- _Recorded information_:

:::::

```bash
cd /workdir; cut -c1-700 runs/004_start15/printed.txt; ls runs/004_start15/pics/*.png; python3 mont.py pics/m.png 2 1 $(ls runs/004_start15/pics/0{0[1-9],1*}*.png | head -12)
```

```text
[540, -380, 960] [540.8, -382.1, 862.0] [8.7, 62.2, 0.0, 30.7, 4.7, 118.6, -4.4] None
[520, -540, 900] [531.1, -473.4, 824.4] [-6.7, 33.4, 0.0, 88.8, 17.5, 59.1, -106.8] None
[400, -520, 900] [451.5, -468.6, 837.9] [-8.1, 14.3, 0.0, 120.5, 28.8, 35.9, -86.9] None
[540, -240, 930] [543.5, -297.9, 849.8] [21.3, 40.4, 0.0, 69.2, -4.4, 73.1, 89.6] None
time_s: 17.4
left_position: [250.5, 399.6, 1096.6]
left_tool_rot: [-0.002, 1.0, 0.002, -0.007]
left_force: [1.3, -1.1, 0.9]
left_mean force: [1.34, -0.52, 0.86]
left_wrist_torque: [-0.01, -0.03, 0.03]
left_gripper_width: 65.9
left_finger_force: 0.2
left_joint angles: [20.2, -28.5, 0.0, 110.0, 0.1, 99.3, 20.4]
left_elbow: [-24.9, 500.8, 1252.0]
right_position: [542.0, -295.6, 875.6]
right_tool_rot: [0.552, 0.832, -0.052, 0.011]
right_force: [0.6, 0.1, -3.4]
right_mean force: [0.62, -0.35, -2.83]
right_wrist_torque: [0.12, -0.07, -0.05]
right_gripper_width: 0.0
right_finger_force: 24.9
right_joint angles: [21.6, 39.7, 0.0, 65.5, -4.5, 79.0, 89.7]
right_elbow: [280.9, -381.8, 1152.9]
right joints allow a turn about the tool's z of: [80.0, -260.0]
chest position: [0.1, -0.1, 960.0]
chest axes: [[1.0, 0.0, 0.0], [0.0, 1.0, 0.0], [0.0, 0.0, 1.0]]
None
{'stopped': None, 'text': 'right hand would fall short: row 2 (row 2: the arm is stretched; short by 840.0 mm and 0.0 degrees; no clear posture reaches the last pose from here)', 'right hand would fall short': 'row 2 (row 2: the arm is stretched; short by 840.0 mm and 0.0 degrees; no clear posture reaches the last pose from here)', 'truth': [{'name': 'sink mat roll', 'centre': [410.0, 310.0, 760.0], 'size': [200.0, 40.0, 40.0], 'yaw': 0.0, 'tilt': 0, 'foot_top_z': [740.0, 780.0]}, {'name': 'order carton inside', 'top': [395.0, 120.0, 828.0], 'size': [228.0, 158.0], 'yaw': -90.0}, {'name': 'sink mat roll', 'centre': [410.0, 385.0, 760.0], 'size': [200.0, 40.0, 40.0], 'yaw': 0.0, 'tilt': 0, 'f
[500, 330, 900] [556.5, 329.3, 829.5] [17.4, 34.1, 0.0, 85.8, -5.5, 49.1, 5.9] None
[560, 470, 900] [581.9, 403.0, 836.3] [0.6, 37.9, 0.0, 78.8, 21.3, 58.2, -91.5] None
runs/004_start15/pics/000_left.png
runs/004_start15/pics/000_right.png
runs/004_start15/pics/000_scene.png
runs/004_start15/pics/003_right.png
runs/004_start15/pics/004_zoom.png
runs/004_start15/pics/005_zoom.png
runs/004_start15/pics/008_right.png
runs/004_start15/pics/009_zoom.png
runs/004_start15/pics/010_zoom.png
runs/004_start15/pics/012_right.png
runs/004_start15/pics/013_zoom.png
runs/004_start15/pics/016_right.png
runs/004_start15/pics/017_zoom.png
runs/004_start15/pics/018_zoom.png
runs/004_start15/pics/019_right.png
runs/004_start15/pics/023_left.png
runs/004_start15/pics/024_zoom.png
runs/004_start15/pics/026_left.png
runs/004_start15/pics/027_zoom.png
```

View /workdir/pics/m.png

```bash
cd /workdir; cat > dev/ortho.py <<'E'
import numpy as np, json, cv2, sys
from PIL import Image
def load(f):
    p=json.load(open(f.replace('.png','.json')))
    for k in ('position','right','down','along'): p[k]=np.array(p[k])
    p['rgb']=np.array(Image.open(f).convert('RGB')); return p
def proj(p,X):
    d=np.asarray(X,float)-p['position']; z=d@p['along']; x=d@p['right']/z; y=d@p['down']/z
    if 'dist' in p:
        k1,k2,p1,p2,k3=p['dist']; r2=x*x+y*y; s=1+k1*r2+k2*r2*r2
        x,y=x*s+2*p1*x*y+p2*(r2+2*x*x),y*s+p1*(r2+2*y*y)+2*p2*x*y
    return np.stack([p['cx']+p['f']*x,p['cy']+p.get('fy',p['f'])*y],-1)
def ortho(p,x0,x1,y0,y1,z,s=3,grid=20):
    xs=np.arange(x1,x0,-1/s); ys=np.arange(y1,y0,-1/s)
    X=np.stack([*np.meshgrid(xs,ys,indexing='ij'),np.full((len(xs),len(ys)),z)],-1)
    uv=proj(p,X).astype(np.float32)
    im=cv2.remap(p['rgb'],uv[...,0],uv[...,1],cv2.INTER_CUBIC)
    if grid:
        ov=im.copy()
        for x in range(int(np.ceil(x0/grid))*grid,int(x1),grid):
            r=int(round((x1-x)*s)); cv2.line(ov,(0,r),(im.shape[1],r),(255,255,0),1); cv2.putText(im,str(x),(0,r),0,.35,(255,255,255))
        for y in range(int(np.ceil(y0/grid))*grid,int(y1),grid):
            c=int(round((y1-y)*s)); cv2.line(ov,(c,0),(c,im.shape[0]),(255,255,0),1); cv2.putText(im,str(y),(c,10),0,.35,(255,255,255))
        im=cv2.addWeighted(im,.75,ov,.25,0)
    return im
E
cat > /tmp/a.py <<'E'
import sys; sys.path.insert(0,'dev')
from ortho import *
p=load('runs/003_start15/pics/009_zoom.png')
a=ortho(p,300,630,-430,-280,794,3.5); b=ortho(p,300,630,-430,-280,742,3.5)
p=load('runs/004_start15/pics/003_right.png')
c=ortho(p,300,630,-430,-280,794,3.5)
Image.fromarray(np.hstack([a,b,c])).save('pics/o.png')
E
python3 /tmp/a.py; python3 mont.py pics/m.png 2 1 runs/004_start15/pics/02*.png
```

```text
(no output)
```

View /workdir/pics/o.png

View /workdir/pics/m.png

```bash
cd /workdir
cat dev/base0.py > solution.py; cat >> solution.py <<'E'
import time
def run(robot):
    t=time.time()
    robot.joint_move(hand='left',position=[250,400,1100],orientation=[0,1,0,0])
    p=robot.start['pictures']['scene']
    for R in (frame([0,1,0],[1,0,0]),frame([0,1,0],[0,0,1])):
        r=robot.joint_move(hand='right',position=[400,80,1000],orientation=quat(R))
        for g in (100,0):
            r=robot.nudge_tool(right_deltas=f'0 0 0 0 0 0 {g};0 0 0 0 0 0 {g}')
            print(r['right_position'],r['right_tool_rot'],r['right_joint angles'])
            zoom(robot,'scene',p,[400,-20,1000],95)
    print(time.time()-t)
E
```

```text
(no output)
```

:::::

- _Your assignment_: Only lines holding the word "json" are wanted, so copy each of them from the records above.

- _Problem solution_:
import numpy as np, json, cv2, sys
    p=json.load(open(f.replace('.png','.json')))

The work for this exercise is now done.